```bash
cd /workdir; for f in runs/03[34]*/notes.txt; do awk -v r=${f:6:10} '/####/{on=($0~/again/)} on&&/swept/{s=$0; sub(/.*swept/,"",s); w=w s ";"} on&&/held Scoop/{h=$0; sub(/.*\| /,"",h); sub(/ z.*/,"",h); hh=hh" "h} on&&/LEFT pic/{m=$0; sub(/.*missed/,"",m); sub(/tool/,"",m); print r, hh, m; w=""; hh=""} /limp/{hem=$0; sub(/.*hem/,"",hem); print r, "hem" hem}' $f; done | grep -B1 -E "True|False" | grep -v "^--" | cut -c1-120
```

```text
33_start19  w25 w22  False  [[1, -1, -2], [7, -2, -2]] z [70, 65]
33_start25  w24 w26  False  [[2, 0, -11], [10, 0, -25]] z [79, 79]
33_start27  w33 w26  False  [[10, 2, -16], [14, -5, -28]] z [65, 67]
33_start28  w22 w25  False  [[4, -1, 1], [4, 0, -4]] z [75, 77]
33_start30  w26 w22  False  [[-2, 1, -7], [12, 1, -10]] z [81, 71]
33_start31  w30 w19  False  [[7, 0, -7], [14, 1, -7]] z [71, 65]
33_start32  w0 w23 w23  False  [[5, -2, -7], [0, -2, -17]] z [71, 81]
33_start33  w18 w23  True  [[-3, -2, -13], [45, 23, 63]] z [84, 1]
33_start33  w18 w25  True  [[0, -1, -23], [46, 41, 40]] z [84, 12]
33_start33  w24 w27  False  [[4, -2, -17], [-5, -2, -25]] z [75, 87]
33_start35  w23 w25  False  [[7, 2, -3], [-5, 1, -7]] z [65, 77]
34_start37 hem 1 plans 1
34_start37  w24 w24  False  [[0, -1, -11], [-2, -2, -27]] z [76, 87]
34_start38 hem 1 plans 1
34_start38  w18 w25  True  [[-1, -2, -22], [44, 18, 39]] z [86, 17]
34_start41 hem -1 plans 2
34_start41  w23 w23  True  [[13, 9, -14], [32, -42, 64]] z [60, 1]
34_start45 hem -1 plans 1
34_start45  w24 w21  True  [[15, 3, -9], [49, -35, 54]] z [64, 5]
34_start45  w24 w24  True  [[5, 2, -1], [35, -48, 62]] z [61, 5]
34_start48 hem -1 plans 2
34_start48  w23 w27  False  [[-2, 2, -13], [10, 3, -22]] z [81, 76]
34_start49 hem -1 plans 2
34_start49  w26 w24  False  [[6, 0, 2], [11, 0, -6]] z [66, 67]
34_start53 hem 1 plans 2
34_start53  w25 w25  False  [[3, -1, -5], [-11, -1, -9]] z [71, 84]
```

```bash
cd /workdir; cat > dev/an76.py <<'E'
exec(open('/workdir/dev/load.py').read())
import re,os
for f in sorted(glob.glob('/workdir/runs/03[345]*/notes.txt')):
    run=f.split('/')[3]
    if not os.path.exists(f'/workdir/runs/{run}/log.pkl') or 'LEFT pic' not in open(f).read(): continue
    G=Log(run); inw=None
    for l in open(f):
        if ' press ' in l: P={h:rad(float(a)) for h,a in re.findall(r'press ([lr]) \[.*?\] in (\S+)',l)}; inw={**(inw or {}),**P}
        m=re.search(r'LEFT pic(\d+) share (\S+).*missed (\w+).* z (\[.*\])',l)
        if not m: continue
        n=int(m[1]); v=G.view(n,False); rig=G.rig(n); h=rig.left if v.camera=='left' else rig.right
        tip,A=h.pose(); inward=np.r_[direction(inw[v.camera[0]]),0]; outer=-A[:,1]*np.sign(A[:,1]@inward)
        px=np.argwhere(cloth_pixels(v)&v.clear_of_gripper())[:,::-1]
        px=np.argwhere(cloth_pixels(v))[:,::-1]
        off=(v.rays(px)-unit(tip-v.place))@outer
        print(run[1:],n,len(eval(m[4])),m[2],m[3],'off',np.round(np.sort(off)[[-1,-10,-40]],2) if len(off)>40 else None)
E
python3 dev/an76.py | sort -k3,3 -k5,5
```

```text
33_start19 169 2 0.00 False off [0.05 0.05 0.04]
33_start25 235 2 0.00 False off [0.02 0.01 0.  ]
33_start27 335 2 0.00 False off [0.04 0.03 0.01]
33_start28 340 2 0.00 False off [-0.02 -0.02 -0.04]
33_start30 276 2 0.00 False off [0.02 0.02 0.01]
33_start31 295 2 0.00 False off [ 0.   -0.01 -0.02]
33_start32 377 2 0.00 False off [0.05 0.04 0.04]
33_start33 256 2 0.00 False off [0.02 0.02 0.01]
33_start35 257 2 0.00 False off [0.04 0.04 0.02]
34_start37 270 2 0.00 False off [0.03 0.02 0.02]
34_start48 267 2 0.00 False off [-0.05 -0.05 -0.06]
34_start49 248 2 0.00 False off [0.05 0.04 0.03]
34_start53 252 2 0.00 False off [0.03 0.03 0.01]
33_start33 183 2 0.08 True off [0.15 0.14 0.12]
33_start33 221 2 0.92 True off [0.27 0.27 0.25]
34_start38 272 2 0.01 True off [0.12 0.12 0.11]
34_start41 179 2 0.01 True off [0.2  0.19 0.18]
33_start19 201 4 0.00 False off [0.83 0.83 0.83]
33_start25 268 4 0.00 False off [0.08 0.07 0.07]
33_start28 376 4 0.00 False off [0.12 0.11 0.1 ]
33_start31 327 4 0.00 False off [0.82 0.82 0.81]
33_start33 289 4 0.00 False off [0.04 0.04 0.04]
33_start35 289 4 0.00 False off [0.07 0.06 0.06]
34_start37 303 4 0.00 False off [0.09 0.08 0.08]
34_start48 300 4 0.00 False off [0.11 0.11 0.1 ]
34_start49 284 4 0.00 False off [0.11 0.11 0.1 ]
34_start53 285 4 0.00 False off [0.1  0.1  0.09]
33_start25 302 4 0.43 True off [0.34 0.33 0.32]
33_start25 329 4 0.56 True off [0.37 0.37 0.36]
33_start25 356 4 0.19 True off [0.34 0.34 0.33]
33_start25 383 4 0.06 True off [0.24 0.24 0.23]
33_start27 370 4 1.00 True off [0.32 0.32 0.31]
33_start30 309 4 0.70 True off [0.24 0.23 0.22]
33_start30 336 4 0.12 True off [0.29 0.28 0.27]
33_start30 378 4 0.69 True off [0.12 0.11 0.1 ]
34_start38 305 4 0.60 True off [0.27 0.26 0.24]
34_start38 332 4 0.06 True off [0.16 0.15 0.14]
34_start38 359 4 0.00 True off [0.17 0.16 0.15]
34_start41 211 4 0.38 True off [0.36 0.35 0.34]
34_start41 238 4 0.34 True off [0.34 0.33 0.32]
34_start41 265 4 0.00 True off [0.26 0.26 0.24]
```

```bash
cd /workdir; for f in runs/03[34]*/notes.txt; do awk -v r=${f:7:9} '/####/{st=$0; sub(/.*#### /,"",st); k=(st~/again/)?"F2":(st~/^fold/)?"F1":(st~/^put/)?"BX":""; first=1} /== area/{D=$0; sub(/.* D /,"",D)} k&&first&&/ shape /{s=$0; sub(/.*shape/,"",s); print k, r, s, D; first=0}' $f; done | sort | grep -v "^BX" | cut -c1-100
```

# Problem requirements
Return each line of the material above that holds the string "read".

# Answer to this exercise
exec(open('/workdir/dev/load.py').read())
    if not os.path.exists(f'/workdir/runs/{run}/log.pkl') or 'LEFT pic' not in open(f).read(): continue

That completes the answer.